As of September 30, 2006, the Company has not recorded any inventory reserves
for obsolete or slow moving items.

3.       Issuance of Notes Payable

         On February 10, 2006, Genco entered into a loan agreement with New
Valu, a non-affiliated lender, which provides for a $1,000,000 loan commitment.
The terms of the loan agreement provides for an initial loan of $500,000, which
was made on February 10, 2006, and a second loan of $500,000 which was made on
March 15, 2006. The loan bears interest at 18% per annum, requires an interest
only payment for the first month and twelve payments thereafter consisting of
$41,667 of principal plus accrued interest. The loan is guaranteed by Mr. John
Acunto, Jr., the Company's principal stockholder, for which he received
consideration of $50,000 from Genco. In addition, the lender holds a security
interest in all of Genco's assets. Pursuant to the loan agreement, the lender
received 7% of Genco's common stock and has a right of first refusal to provide
customer financing for the sale of Genco's generator systems. The estimated fair
value of the 7% of Genco's common stock is deemed immaterial. On April 1, 2006,
Genco borrowed an additional $500,000 from HSK Funding, an affiliate of New
Valu,


                                      F-48


                     Adsouth Partners, Inc. and Subsidiaries
         Notes to Unaudited Condensed Consolidated Financial Statements
              For the Nine Months Ended September 30, 2006 and 2005
--------------------------------------------------------------------------------

for which it issued its demand promissory note for $500,000 which bears interest
at 15% per annum. The note is guaranteed by John P. Acunto, Jr., the Company's
principal stockholder, for which he received consideration of $25,000 from Genco

         On May 9, 2006, Genco entered into a loan agreement with the same
lender which provides for a $2,100,000 loan commitment. The Company used
$1,437,000 of the loan proceeds to pay-off principal and interest owed on
Genco's existing loans to the lender and its affiliates, $21,000 was paid as a
loan commitment fee to the lender and $5,800 was paid for legal fees related to
the loan. The loan bears interest at the prime rate plus 7.5%, an effective rate
of 15.25% per annum on the date of the loan. Commencing June 8, 2006, Genco is
required to make monthly payments of $58,333 plus accrued interest, until June
8, 2007, when the entire unpaid balance is due. If the loan is prepaid prior to
December 8, 2006, Genco is required to pay a prepayment penalty equal to 1% of
the amount prepaid The loan is guaranteed by Adsouth Partners, Inc. and John P.
Acunto, Jr., the Company's principal stockholder, for which he received
consideration of $32,500 from Genco. In addition the lender holds a security
interest in all of Genco's assets and has a right of first refusal to provide
customer financing for the sale of Genco's generator systems. In connection with
the loan, the Company transferred 100 shares of Genco common stock it owned to
two individuals who arranged the financing, who now each own 10% of Genco. These
individuals have also agreed to provide additional consulting services to Genco.
After 12 months, the two individuals have the right to cause the Company to
purchase the lender's shares of Genco common stock at a negotiated price of no
less than 3.5 times Genco's trailing twelve month's income before interest,
depreciation, amortization and income taxes. The Company estimates that the fair
value on the equity of Genco is deemed immaterial and no debt discount or
contingent repurchase liability has been recorded or disclosed.
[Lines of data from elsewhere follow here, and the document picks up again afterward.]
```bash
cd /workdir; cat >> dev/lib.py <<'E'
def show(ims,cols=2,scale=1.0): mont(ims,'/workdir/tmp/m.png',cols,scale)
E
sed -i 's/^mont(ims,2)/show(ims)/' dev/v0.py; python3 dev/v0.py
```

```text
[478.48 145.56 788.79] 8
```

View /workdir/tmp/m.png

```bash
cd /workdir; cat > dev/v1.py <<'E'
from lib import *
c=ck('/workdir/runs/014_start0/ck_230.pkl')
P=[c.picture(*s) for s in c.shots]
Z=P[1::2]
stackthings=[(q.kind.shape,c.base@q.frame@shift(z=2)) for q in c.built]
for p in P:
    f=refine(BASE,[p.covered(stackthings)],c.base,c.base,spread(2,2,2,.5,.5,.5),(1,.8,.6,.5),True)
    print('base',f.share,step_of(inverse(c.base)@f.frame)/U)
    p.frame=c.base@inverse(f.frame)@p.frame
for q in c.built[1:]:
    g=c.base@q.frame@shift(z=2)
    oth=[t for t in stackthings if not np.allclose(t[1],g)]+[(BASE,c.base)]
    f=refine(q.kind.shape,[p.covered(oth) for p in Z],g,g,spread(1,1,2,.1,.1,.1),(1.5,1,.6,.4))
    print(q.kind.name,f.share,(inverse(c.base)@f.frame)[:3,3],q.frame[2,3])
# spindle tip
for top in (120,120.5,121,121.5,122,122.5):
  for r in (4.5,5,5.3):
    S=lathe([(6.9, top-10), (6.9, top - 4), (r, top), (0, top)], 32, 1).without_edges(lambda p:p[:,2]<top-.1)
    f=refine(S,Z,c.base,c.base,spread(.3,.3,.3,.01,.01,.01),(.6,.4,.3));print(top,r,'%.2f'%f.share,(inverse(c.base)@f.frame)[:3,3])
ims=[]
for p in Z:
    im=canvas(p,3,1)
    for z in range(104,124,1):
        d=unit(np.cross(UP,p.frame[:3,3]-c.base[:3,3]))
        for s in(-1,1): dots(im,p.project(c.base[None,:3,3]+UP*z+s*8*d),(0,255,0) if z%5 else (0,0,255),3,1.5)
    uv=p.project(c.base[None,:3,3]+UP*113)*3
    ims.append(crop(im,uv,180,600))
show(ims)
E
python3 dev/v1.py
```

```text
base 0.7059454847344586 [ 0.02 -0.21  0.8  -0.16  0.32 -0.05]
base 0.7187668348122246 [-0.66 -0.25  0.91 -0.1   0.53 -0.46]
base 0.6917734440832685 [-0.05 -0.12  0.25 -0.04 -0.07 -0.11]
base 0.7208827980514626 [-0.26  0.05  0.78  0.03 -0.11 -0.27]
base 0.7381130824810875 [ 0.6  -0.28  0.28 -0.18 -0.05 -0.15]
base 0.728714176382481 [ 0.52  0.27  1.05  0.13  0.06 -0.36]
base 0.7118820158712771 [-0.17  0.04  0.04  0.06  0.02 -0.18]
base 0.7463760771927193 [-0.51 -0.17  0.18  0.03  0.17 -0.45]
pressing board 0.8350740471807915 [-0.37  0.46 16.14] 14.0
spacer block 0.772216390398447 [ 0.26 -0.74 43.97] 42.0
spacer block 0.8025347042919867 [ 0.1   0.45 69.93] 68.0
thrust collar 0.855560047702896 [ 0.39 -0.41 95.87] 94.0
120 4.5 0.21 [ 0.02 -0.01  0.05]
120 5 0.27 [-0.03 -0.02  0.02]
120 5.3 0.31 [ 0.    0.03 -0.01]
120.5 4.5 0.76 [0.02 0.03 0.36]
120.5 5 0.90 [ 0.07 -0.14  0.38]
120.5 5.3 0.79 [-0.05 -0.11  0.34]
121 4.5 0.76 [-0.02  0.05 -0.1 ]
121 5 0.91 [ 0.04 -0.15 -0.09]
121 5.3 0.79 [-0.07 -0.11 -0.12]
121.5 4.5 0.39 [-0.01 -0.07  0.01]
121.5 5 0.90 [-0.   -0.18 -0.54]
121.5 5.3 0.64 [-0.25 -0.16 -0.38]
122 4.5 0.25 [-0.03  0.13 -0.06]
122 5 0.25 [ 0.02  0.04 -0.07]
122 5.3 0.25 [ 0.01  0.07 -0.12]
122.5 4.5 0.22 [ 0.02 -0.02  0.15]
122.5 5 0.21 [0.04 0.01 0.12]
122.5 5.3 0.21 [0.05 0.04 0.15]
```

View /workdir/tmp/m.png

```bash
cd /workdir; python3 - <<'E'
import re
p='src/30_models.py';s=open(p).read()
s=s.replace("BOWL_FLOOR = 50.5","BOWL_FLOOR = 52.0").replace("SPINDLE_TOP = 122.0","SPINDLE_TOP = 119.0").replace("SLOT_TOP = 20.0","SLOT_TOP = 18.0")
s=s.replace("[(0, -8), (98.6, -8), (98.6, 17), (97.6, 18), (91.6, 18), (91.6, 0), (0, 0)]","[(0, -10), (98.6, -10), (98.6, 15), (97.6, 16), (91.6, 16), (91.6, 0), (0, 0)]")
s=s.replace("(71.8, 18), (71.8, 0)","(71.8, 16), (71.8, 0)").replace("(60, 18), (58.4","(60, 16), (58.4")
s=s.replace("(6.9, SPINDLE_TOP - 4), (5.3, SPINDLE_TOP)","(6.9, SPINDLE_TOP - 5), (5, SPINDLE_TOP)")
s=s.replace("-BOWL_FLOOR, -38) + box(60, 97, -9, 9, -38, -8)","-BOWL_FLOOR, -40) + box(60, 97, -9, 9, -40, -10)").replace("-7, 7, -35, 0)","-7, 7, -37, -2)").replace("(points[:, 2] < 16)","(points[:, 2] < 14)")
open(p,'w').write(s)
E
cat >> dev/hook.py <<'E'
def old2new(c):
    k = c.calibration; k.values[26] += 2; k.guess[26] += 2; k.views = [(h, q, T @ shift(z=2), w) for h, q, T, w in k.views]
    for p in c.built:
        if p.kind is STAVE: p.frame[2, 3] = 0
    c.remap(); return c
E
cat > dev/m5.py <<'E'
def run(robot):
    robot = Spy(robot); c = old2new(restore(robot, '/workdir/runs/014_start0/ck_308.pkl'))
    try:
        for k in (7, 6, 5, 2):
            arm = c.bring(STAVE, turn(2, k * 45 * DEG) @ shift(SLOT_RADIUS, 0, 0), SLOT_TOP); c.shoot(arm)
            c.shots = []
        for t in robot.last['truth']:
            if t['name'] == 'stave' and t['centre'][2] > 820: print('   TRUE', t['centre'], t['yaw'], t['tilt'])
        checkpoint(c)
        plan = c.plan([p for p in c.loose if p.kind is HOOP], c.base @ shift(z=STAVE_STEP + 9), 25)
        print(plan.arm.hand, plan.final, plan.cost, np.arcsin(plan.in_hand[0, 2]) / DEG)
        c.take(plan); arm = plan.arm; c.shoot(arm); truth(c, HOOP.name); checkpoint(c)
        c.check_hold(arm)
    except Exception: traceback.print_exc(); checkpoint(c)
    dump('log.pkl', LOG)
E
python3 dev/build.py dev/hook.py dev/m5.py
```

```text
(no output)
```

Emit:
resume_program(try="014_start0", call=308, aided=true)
         On July 14, 2006, Genco entered into a loan agreement with HSK Funding
and New Valu, which provides for a $1,000,000 loan commitment secured by all of
Genco's assets. Genco paid $30,000 as a loan commitment fee to the lenders and
$7,500 was paid for legal fees related to the loan. The loan bears interest at
12% per annum. Commencing August 14, 2006, and on the 14th day of each month
thereafter, Genco is required to make monthly payments of $50,000 plus accrued
interest until April 14, 2007, when the entire unpaid balance plus accrued
interest is due and payable. The loan is guaranteed by the Company and the
guarantee is secured by a pledge of the Company's stock in Genco. In addition,
the Company agreed to pledge 2,250,000 shares of the stock of MFC, which are
issuable pursuant to a previously reported asset purchase agreement between the
Company and MFC as additional security for the loan and for the loan made by New
Valu to Genco on May 9, 2006. In connection with the loan, Genco issued warrants
to HSK Funding to purchase up to 10% of Genco common stock for the price of $.01
per share. The Company shall have the right to require the warrant holder to
sell 50% of the shares represented by the warrant for $300,000 by giving notice
to the warrant holder before January 15, 2007. Any default under the terms of
this loan will also be a default under the terms of the May 9, 2006 loan.
Pursuant to this agreement, the Company agreed to elect a director designated by
the lender to its board of directors and to elect a second director at the next
meeting of stockholders. The lender has not yet advised the Company of its
designee.

         On September 6, 2006, Genco paid $950,000 of principal it owed to HSK
Funding on the note executed on July 14, 2006. Pursuant to the terms of a letter
agreement between HSK Funding, Genco and the Company, the Company sold to HSK
Funding 2,250,000 shares of the common stock of MFC


                                      F-49


                     Adsouth Partners, Inc. and Subsidiaries
         Notes to Unaudited Condensed Consolidated Financial Statements
              For the Nine Months Ended September 30, 2006 and 2005
--------------------------------------------------------------------------------

then owned by the Company for $.40 a share or $900,000, the proceeds of which
were used toward the repayment of the note.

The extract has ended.